Kasus Positif Covid -19 Terus Bertambah, JAK Dorong BPBD Dan Gugus Tugas Covid 19 Provinsi Sulawesi Utara Perkuat Koordinasi Dengan Pemerintah 15 Kabupaten Kota

FOTO (IST) : JAMES ARTHUR KOYONGIAN WAKIL KETUA/ KOORDINATOR KOMISI III DPRD SULUT

DPRD SULUT, INC- Wakil Ketua DPRD Sulut sekaligus Koordinator komisi III James Arthur Kojongian (JAK) mendorong Kepala BPBD Sulut Joy Oroh  sebagai sekretaris Gugus tugas Covid 19 Sulut lebih serius melakukan upaya penanganan secara masif mengingat sampai hari ini jumlah orang terkonfirmasi positif covid 19 masih terus bertambah.

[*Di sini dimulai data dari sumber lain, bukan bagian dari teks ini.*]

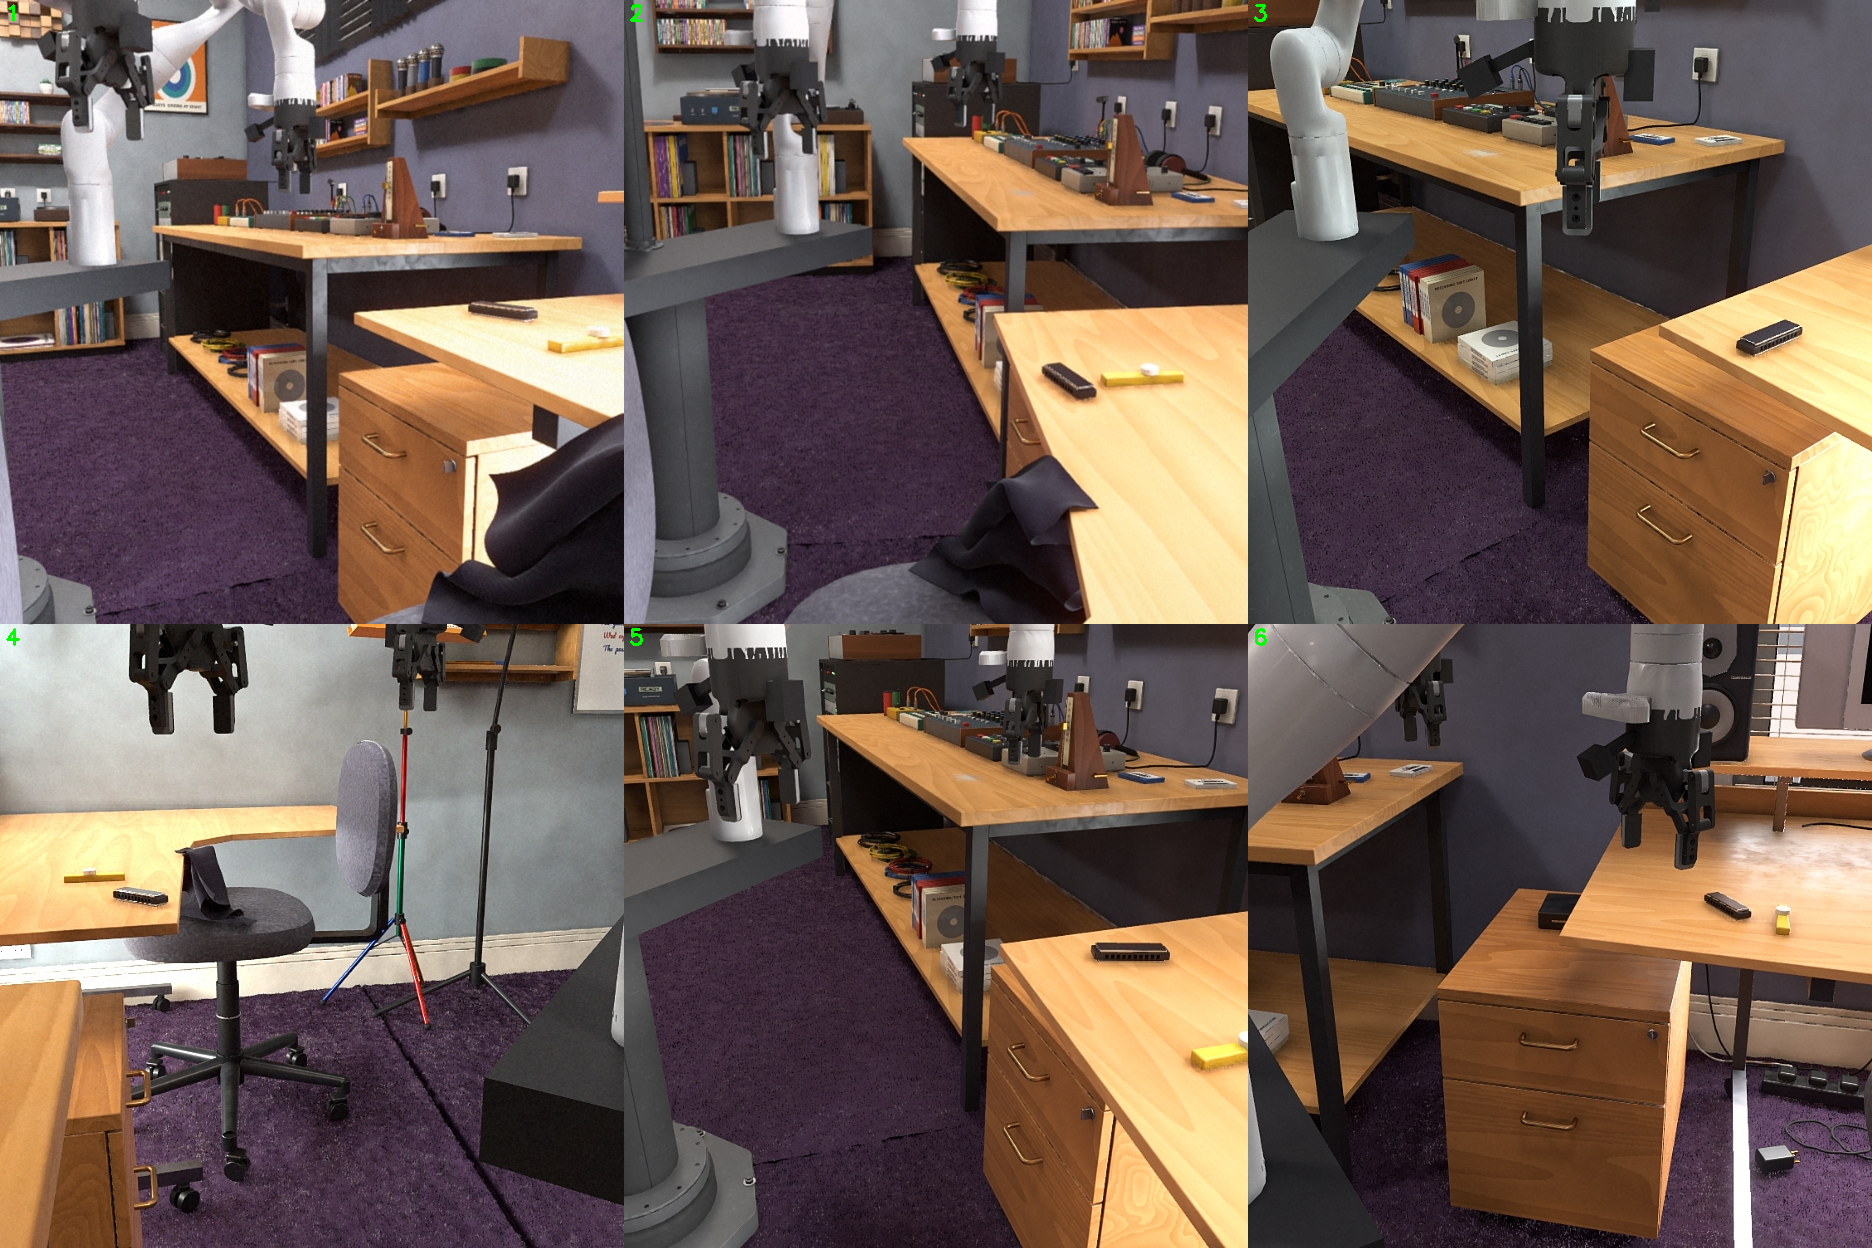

Hal diatas dikatakan oleh “JAK” sapaan akrabnya dalam Rapat Dengar Pendapat (RDP) Komisi III DPRD Sulut bersama Badan Penanggulangan Bencana (BPBD) Selasa (2/6/2020) dimana dalam RDP tersebut memberi perhatian khusus  pada upaya penanganan covid 19 yang dilakukan pemerintah Provinsi Sulawesi Utara.

“ Mengingat masih adanya pertambahan kasus positif covid di Sulut saya berharap Kepala BPBD dapat menjalankan fungsi koordinasi dengan baik antar lembaga maupun pemerintah yang ada di 15 kabupaten/kota, karena menangani wabah covid 19 ini tidak mungkin hanya mengandalkan kekuatan gugus tugas Propinsi saja. Dengan demikian segala bentuk program kegiatan bisa berjalan dan terlihat baik ditengah-tengah masyarakat “ ujar politisi Golkar ini.

Disisi lain 96 milyar yang dialokasikan untuk gugus tugas covid 19 Sulut dan 9 milyar khusus untuk BPBD, legislator dapil Minsel-Mitra ini berharap  ada keterbukaan agar dapat dievaluasi apakah anggaran tersebut bisa mencukupi  atau diadakan penambahan.

“ Karena kalau kita melihat dari data statistik yang ada, Sulawesi Utara khususnya kota Manado dalam posisi puncak-puncaknya pasien positif covid, apalagi saat ini ada informasi sampel yang antri untuk diperiksa di laboratorium mencapai ribuan yang menunggu hasil.”  tambahnya.

“ Kita tidak tahu hasilnya berapa banyak yang positif nanti, namun yang harus kita persiapkan disini misalnya volume ketersediaan rumah sakit yang akan menampung orang-orang yang terinfeksi apakah masih dalam taraf yang cukup, baik pemeriksaan maupun penanganannya , termasuk juga anggaran jangan sampaianggaran yang dialokasikan 96 milyar  ternyata belum mencapai penanganan yang ada di Sulawesi Utara.” pungkas JAK.